Today we go back to Discover phase and start playing around with the tools we brainstormed initially.

Those Post-Its are on the carts toward the back of the room.  We can use them to help guide the searching and discovery today.

In the Google Drive shared with you is a shared Google doc.  Go digging.  Play and explore. And then share your findings with the rest of the class on that Google doc.  Add more lines to explore more tools.

At the bottom, make recommendations for action.  Based on the above, what should we use?  What should we incorporate into our work?
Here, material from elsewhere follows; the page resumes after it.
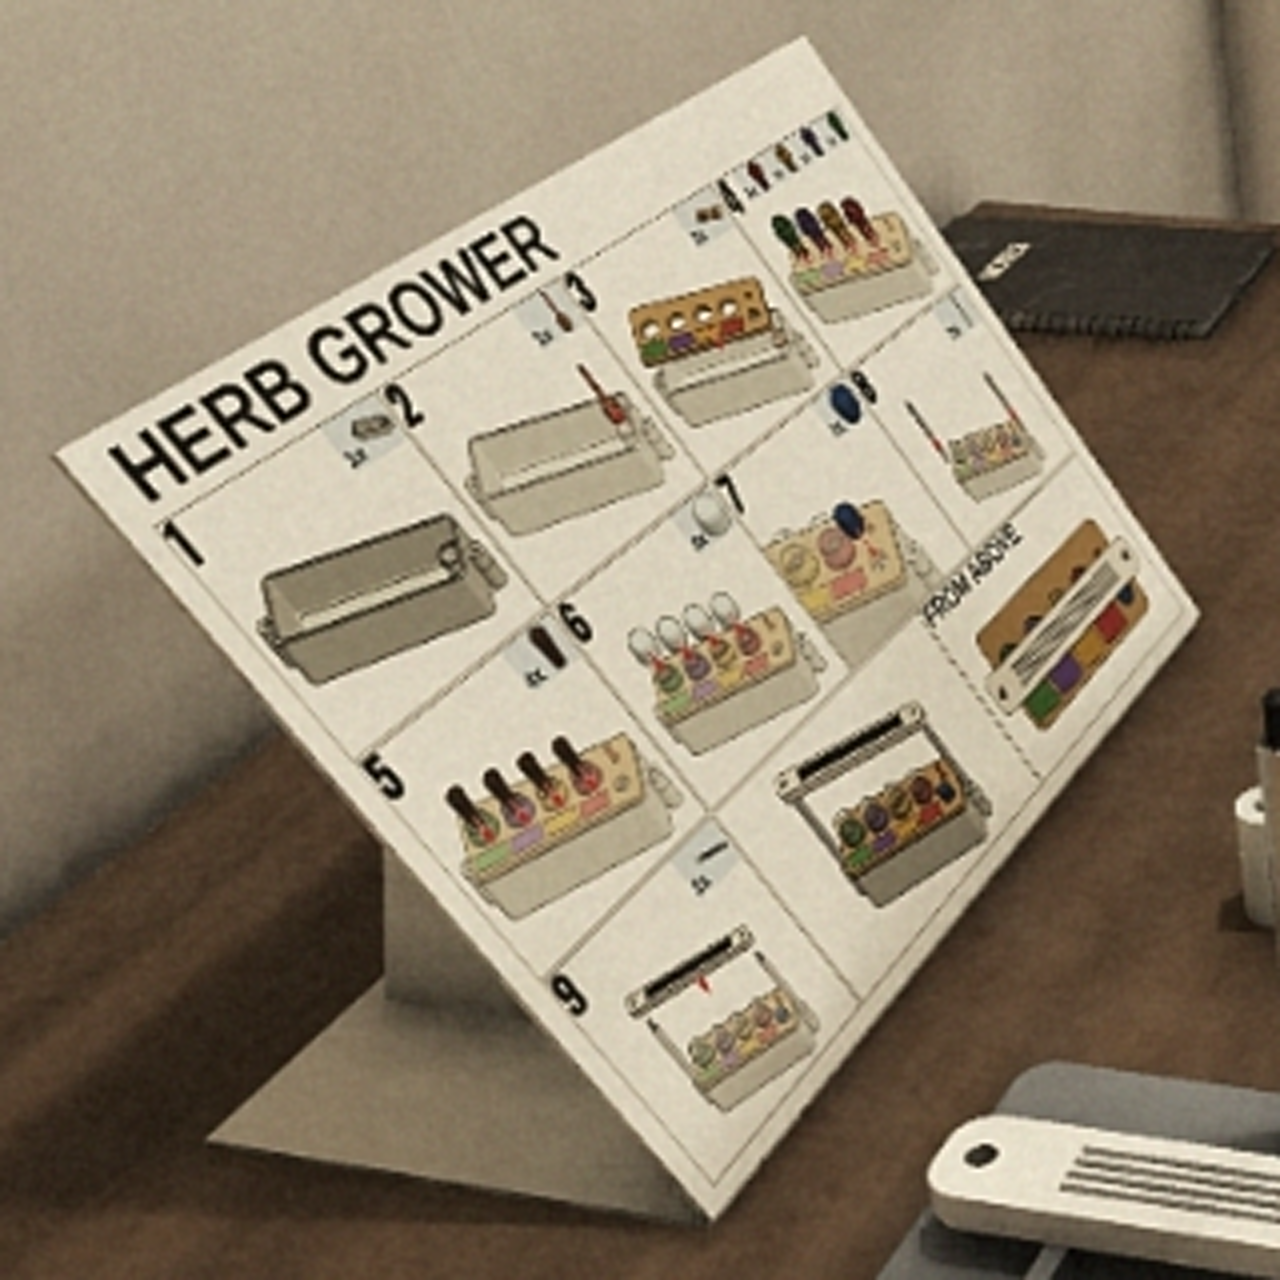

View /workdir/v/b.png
Next class, we figure out how to make them all work together and move into experiment phase of our design challenge.

ASSESSMENT

Blog: 3+ Posts.
Req'd Post:  Explore Brain Pickings, Studio 360,  Monkey SeeBoing Boing, and 99 Percent Invisible.  These are all dynamic places full of content related to pop culture and more -- often much much more.  You'll find videos, audio, articles, photos, all sorts of neat things.
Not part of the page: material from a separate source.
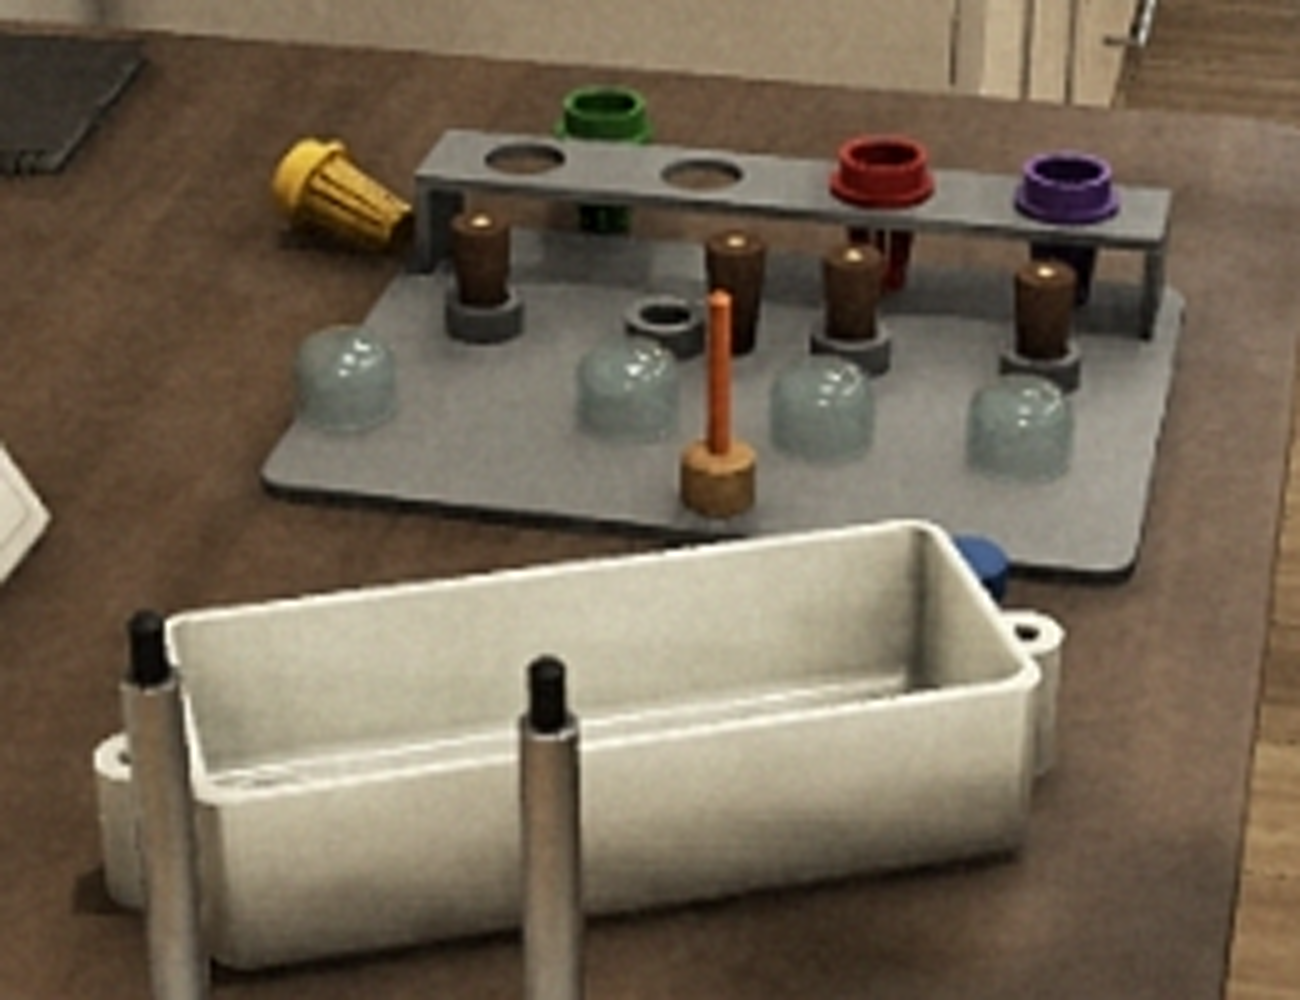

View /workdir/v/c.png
Curate a collection of three items from across any combination of those sources.  Consider exploring an interest or passion of yours, or perhaps an angle we've been talking about in class (comedy, social media)  Provide a brief summary of the content of each and finally explain why you selected these three.  ALSO consider how you can use this work to set you up for your Social Media Product due next Thursday.

Blog. Due Friday.  March 27.

Comedy Culture Product.
Due.  Today.

Social Media Culture Product.
What Impact Does Social Media
Due.  Next Thursday, April 2.

Sunday, March 22, 2015

Humanities: Foreshadowing & Symbolism: Of Mice & Men and To Kill a Mockingbird

LNG.

Today we'll start as we do every Monday with an LNG.

FORESHADOWING.  OF MICE & MEN.

From there, we'll discuss the results of your foreshadowing work from Friday, connecting the dots between Steinbeck's first chapter of Of Mice & Men and what follows in the rest of the novel.

Remember, Steinbeck was a designer.  He wanted his users to have very specific reactions to his worked with intention.

In fact, take a look at these 6 tips on writing from the man himself.   How do these tips help us better understand what he intended to do with Of Mice & Men?  How can you see them reflected in the novel he wrote?

FORESHADOWING & SYMBOLISM.  TO KILL a MOCKINGBIRD.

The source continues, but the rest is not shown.